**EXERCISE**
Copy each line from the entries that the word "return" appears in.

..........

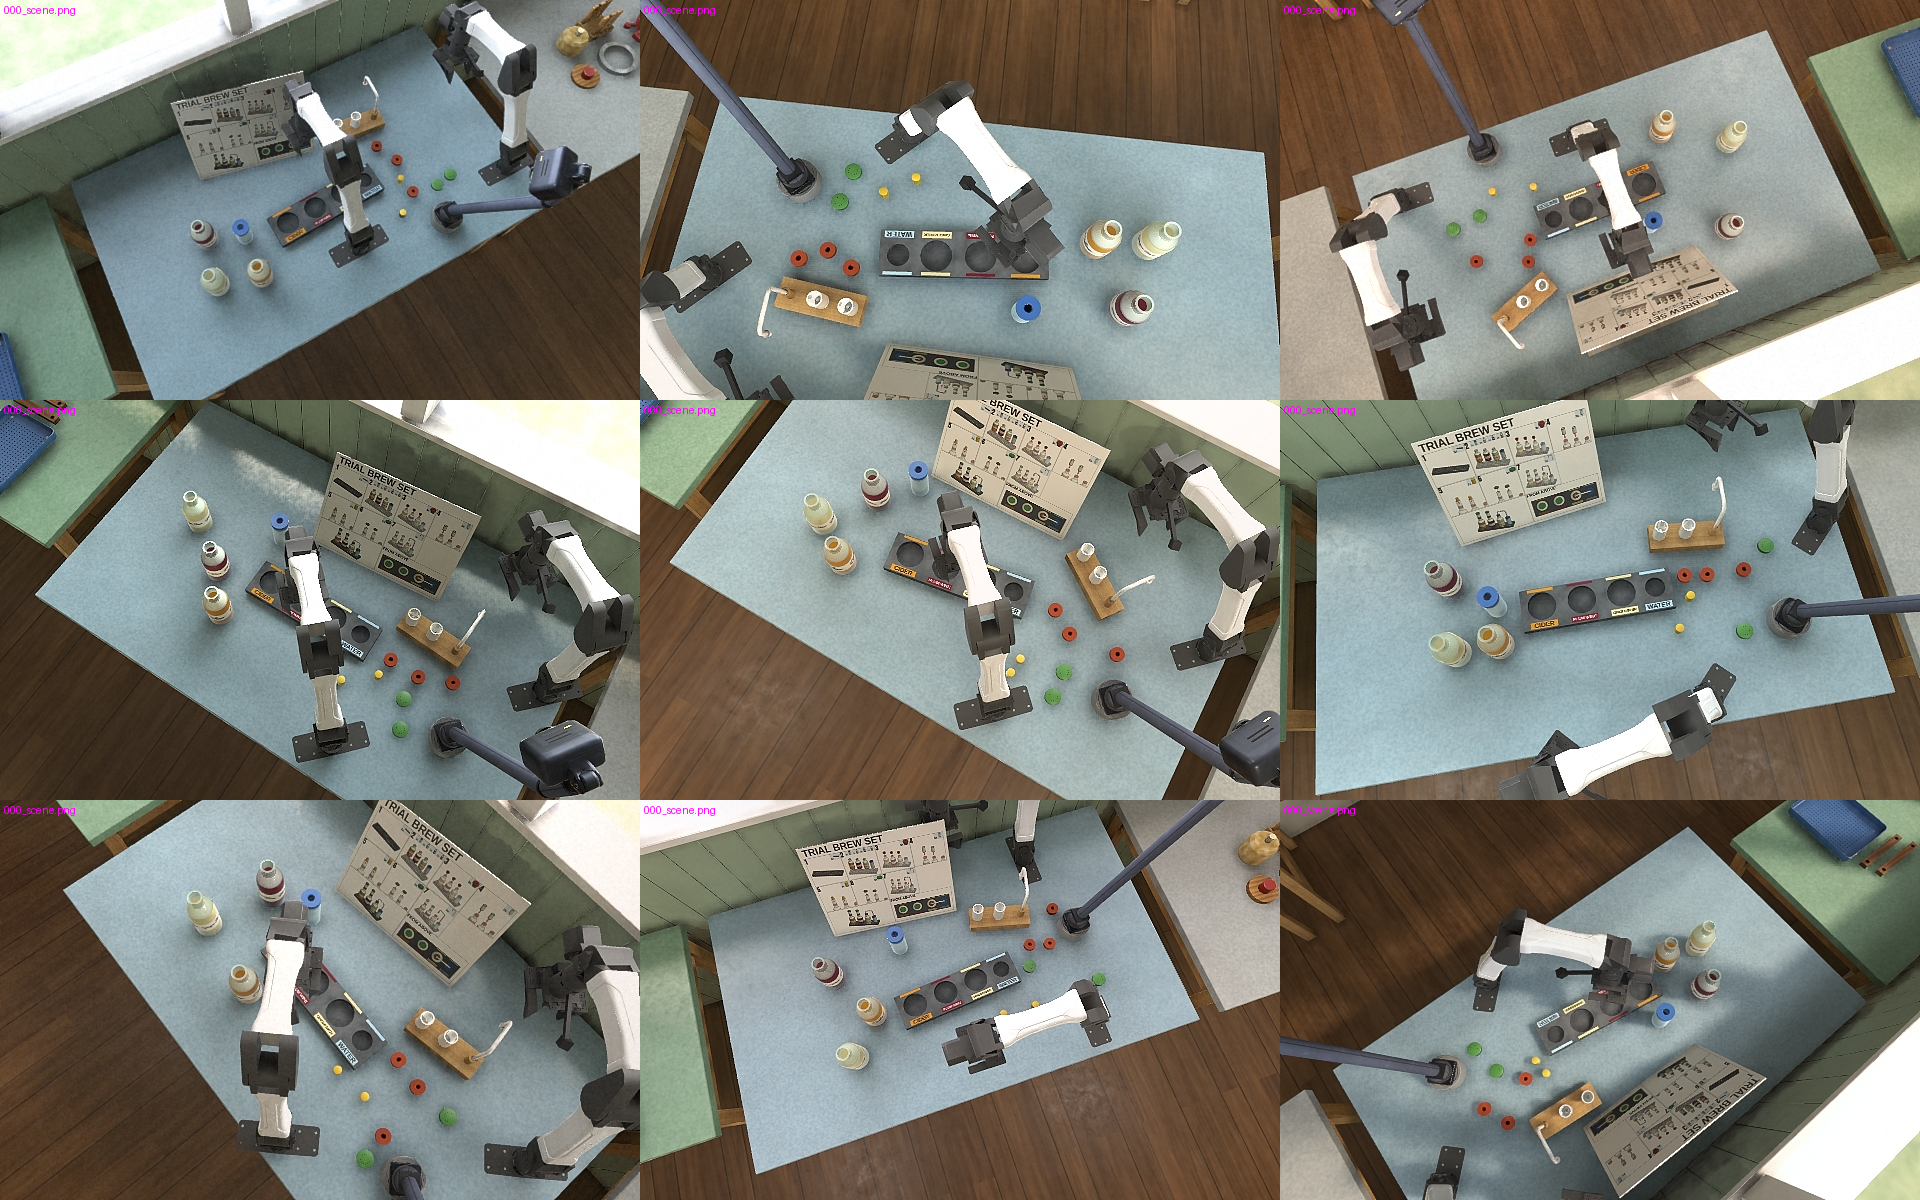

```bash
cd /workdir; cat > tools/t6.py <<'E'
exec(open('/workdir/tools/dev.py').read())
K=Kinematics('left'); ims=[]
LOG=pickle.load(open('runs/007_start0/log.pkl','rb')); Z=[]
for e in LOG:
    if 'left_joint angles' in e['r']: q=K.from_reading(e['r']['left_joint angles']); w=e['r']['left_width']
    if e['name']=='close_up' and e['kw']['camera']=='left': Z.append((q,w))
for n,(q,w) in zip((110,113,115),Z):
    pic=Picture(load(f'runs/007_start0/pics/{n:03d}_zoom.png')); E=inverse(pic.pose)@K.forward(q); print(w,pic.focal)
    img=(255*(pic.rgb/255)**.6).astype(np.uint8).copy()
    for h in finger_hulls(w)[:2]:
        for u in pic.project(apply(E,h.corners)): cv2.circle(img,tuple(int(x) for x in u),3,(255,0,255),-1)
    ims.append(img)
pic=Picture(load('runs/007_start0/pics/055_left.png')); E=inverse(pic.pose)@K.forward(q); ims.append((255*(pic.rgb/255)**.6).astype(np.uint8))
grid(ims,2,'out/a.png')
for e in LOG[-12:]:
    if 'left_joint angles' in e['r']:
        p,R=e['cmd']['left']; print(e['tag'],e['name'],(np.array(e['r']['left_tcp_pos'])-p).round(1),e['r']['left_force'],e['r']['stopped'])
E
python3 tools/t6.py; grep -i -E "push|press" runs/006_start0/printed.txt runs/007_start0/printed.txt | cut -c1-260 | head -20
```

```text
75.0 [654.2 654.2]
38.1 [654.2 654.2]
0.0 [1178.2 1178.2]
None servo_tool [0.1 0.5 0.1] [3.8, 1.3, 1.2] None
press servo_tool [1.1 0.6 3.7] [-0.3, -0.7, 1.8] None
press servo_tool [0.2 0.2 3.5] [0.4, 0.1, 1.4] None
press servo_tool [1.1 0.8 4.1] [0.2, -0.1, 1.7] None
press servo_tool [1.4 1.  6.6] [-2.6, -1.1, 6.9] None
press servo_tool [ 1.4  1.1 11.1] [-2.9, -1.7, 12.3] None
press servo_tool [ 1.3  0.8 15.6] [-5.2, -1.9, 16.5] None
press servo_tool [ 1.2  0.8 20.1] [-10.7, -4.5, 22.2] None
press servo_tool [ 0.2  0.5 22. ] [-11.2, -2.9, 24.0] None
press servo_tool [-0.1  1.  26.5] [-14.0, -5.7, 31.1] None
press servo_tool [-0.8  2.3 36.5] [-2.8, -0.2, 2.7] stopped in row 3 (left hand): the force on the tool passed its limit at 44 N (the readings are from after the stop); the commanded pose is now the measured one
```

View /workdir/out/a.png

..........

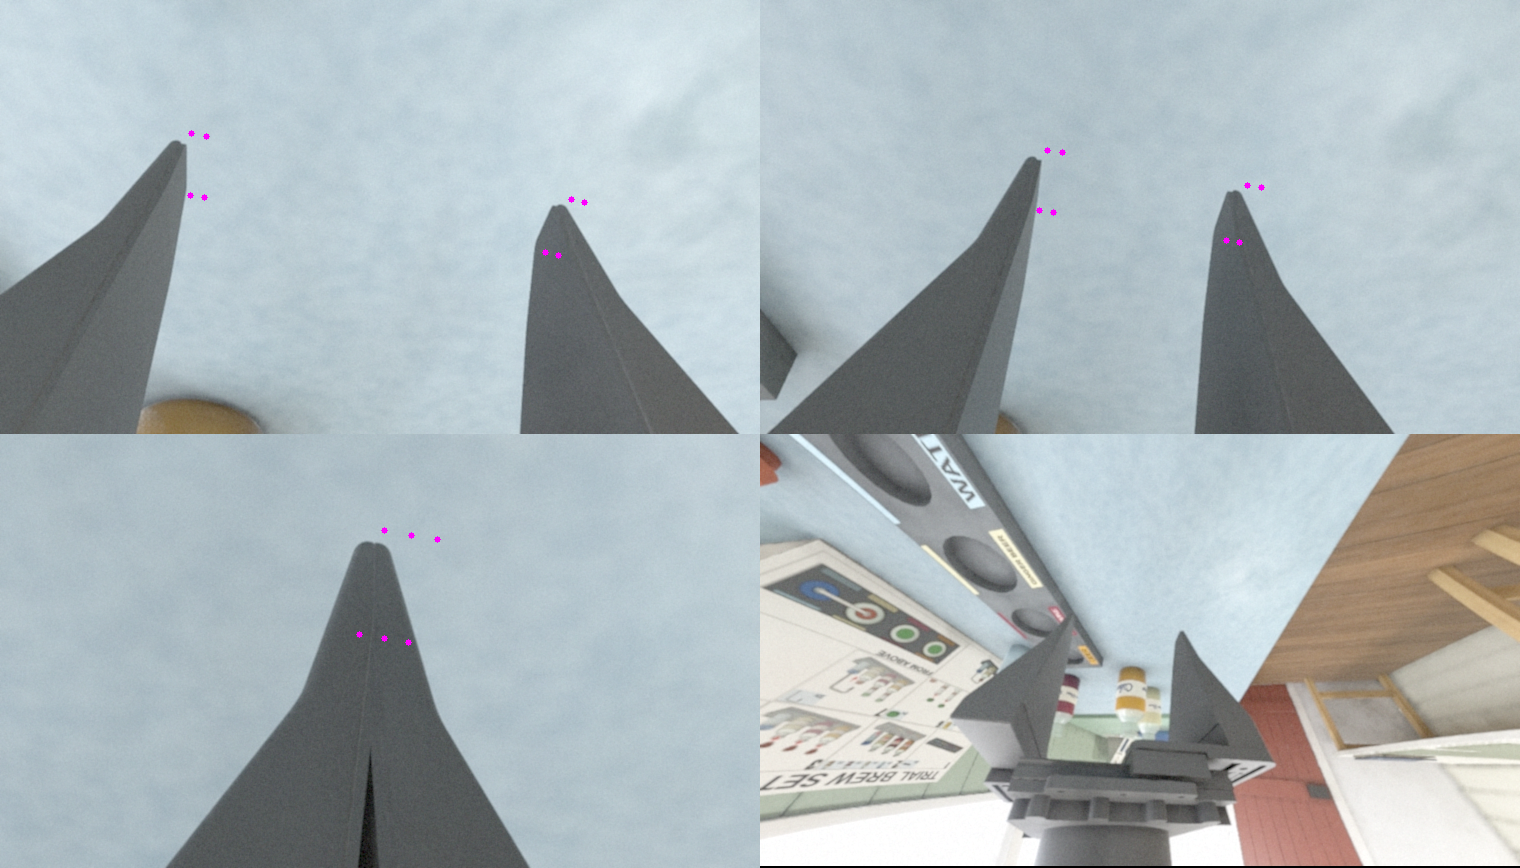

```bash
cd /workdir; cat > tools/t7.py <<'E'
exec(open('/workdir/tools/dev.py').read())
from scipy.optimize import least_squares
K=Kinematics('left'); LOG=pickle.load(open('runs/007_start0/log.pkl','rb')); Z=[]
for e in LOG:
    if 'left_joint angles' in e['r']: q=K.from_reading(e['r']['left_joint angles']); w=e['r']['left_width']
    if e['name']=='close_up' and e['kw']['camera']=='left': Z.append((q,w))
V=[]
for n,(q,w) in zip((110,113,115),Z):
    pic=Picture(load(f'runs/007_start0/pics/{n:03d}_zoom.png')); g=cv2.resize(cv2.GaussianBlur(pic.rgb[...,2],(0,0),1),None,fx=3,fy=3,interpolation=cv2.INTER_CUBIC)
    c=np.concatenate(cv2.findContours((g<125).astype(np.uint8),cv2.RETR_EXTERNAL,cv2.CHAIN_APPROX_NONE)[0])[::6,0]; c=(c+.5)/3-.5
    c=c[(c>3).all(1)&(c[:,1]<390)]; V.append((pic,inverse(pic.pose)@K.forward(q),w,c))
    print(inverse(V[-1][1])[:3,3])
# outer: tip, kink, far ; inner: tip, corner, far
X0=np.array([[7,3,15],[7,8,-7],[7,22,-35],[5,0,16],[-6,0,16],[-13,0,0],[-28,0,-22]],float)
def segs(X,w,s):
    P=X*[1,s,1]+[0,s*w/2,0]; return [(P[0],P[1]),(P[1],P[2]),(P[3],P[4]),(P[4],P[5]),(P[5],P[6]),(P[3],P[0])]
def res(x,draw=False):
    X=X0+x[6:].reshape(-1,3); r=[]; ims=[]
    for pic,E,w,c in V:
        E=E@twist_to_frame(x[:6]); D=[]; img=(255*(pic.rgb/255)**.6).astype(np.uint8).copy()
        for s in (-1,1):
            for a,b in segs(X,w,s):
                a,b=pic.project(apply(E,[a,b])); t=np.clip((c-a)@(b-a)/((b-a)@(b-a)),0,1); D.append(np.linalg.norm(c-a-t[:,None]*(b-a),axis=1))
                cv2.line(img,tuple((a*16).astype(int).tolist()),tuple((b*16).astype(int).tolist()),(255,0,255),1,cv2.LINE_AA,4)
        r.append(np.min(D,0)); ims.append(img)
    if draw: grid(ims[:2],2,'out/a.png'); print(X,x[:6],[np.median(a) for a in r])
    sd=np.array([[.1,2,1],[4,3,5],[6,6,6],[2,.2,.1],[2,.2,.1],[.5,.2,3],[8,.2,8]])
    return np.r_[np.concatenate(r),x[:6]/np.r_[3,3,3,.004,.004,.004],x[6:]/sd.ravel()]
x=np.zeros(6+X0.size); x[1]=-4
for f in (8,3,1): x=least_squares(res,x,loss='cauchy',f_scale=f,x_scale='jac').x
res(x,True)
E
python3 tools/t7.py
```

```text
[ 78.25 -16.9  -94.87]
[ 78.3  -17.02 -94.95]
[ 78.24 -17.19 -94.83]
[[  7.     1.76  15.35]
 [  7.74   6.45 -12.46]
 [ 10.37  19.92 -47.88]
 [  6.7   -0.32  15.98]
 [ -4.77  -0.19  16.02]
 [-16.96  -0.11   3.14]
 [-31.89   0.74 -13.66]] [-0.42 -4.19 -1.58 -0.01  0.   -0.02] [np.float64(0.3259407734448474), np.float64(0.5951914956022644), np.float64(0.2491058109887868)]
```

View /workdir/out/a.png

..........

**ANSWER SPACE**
    P=X*[1,s,1]+[0,s*w/2,0]; return [(P[0],P[1]),(P[1],P[2]),(P[3],P[4]),(P[4],P[5]),(P[5],P[6]),(P[3],P[0])]
    return np.r_[np.concatenate(r),x[:6]/np.r_[3,3,3,.004,.004,.004],x[6:]/sd.ravel()]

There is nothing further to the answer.